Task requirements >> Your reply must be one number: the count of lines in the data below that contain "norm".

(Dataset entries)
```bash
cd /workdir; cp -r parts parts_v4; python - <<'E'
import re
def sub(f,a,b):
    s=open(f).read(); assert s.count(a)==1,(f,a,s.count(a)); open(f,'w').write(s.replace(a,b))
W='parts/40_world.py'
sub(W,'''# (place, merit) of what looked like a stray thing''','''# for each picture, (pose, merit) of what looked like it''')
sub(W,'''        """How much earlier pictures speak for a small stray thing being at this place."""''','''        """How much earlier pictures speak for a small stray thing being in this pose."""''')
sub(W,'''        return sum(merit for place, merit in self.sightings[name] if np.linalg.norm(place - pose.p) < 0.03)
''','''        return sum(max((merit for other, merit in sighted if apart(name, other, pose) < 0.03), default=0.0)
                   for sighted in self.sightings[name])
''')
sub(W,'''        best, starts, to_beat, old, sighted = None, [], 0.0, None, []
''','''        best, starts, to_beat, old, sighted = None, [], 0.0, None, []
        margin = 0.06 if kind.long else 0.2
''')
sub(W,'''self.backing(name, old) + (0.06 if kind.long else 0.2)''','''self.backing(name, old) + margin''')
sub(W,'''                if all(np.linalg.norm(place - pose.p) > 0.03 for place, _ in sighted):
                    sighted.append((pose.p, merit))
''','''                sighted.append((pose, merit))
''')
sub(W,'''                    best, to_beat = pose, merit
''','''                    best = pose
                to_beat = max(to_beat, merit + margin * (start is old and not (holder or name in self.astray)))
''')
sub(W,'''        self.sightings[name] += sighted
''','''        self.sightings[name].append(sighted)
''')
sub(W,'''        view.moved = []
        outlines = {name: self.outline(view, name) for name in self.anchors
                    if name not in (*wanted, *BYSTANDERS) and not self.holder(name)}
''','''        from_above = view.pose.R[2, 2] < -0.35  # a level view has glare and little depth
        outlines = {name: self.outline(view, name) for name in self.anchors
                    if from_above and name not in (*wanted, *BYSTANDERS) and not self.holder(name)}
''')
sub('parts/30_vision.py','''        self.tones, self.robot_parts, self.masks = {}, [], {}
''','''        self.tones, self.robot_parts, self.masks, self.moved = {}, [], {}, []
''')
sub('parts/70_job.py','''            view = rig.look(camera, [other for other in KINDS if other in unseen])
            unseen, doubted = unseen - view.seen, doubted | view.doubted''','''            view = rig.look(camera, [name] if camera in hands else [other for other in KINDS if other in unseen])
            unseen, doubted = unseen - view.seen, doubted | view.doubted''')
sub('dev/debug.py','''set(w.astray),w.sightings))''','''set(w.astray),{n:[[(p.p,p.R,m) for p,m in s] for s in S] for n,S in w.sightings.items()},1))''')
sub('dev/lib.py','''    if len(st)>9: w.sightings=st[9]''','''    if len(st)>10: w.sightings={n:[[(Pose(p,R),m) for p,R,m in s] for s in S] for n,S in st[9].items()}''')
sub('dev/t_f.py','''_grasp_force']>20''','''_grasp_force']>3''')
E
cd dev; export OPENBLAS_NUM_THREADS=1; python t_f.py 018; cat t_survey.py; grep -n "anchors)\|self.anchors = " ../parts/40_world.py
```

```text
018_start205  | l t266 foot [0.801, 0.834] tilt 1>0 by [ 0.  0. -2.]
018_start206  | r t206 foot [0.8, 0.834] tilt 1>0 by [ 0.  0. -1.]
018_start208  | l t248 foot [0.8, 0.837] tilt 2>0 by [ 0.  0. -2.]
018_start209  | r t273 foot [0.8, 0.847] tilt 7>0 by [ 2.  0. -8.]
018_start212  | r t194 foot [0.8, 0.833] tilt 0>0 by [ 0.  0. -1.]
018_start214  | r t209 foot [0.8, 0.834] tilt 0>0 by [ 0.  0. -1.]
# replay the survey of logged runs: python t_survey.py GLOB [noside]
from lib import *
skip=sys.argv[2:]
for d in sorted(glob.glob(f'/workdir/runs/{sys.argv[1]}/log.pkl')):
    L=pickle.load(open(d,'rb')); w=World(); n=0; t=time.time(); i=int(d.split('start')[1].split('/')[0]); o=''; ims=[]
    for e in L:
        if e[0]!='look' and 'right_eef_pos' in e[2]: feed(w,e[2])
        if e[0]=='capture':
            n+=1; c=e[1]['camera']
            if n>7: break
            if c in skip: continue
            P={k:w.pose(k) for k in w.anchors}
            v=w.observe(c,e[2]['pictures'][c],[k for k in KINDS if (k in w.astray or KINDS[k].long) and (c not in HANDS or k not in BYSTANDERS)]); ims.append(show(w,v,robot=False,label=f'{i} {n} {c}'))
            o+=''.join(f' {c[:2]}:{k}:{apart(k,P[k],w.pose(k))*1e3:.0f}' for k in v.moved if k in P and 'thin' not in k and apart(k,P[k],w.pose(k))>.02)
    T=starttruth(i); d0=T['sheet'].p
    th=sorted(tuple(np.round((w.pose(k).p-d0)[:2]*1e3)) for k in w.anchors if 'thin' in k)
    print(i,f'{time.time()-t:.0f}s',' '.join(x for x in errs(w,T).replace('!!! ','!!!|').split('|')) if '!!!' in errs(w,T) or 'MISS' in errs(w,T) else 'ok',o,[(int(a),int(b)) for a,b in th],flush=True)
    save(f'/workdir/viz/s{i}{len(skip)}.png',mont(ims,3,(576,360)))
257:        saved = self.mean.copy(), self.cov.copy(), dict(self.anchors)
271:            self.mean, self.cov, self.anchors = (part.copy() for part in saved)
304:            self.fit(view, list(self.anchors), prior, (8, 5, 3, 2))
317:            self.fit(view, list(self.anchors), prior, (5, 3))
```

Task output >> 2